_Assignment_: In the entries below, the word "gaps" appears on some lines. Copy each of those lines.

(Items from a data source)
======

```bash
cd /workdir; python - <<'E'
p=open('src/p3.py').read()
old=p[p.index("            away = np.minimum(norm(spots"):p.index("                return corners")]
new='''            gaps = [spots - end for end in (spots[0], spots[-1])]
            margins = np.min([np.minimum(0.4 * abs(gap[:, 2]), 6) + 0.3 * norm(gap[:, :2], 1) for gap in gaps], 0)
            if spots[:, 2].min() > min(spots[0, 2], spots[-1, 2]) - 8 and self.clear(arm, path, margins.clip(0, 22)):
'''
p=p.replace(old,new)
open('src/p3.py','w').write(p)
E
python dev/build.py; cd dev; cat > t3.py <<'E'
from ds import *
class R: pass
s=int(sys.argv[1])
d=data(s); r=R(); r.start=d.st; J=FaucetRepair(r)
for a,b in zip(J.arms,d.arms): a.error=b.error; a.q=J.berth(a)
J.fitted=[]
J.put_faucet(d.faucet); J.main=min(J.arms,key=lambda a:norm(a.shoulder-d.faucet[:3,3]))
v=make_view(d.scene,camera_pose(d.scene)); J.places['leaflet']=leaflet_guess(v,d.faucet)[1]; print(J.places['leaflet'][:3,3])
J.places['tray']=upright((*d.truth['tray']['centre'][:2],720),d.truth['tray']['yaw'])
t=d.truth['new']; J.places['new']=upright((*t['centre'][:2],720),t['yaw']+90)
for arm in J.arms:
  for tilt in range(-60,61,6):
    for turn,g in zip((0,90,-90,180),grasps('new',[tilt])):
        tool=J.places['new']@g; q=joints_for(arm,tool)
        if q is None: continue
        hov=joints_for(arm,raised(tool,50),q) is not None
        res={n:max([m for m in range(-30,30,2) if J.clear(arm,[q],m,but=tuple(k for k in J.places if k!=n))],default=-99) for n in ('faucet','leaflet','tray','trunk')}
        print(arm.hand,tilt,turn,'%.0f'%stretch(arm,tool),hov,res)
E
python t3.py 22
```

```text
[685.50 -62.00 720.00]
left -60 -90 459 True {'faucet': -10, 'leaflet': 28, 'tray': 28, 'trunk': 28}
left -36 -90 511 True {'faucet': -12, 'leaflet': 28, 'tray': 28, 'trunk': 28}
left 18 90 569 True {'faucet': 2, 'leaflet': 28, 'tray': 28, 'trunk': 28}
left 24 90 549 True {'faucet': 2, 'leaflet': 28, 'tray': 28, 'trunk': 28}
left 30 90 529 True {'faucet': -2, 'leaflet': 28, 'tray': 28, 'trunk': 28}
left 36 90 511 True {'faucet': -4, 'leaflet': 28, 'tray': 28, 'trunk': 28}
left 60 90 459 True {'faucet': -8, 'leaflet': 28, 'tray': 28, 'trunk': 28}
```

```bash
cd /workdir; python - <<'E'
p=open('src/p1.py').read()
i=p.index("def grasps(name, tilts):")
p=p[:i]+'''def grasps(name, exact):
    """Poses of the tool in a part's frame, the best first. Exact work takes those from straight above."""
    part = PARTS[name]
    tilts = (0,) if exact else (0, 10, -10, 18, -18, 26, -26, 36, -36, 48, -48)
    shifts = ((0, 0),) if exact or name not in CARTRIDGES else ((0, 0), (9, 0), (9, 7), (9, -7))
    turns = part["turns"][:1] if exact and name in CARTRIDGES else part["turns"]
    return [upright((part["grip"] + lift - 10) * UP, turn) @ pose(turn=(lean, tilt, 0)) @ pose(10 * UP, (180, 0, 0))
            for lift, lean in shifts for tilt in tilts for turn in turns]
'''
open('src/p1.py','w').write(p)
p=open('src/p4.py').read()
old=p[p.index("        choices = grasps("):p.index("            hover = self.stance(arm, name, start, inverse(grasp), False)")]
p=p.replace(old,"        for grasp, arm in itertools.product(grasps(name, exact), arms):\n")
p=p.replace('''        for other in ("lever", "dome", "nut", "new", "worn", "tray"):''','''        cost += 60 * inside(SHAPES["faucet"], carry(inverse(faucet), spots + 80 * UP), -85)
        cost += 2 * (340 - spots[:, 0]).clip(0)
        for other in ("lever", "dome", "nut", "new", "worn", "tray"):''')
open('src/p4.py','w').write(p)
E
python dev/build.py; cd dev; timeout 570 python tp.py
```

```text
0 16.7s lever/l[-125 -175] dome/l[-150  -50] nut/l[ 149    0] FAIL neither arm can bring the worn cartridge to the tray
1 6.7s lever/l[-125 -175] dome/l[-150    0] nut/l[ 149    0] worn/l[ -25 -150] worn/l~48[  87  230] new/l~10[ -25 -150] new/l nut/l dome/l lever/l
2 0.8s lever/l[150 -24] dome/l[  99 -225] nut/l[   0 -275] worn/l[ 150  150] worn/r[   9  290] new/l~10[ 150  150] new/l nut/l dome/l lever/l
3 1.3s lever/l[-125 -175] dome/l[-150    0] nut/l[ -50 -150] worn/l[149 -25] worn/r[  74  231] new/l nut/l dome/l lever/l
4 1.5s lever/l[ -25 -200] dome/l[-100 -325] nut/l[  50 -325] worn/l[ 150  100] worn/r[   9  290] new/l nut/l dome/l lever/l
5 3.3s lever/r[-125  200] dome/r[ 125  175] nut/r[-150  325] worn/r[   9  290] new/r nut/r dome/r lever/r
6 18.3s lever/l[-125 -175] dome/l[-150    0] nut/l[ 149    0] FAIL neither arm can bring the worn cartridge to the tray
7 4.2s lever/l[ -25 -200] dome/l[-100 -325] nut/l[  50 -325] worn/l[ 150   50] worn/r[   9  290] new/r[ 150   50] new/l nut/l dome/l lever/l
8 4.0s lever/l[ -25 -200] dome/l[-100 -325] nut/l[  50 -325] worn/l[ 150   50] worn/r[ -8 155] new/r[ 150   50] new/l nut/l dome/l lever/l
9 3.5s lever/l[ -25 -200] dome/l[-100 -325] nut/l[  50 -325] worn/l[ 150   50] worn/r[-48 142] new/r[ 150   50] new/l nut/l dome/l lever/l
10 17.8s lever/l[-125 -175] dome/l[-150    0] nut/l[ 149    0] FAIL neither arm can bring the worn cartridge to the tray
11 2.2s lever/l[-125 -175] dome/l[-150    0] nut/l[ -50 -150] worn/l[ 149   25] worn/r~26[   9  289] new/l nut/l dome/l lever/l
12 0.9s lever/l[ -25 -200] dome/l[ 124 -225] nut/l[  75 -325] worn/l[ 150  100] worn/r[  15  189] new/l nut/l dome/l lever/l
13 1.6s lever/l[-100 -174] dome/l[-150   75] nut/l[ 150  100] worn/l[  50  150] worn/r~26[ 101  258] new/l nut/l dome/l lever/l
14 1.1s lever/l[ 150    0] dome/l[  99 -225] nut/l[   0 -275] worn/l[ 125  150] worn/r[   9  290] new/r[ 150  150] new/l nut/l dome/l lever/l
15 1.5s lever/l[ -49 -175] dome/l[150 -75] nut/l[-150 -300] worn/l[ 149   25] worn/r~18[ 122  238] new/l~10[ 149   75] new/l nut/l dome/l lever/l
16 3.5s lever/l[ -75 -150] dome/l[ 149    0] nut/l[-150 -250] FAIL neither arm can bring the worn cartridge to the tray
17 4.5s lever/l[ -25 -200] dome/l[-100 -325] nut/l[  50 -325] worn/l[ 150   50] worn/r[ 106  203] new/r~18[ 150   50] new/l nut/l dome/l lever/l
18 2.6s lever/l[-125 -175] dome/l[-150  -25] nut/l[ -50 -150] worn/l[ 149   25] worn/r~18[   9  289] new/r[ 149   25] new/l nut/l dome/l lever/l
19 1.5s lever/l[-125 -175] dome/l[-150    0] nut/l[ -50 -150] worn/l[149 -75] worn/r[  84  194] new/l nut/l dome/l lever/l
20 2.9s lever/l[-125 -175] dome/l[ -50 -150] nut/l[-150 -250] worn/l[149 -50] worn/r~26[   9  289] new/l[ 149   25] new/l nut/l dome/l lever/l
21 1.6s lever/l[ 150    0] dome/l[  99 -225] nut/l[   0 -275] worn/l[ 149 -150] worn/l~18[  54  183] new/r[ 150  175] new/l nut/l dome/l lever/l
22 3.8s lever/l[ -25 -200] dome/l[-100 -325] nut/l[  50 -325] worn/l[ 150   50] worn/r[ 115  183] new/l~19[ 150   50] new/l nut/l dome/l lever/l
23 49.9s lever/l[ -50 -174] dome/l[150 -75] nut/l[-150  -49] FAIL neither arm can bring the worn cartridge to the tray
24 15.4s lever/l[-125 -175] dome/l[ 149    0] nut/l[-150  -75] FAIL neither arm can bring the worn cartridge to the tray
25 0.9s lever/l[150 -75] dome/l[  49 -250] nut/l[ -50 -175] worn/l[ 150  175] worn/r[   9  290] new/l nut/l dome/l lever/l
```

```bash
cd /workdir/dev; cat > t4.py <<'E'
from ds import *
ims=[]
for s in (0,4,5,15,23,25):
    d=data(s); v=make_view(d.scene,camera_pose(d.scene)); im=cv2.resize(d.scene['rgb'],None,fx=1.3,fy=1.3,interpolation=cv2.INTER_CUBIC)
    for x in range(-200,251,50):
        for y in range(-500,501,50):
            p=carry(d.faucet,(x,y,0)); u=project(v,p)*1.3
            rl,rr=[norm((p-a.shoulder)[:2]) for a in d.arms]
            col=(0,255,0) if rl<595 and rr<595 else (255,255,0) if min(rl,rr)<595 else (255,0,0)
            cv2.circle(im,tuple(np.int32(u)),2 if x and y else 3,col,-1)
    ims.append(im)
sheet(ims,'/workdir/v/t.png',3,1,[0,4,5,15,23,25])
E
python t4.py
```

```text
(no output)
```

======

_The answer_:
new='''            gaps = [spots - end for end in (spots[0], spots[-1])]
            margins = np.min([np.minimum(0.4 * abs(gap[:, 2]), 6) + 0.3 * norm(gap[:, :2], 1) for gap in gaps], 0)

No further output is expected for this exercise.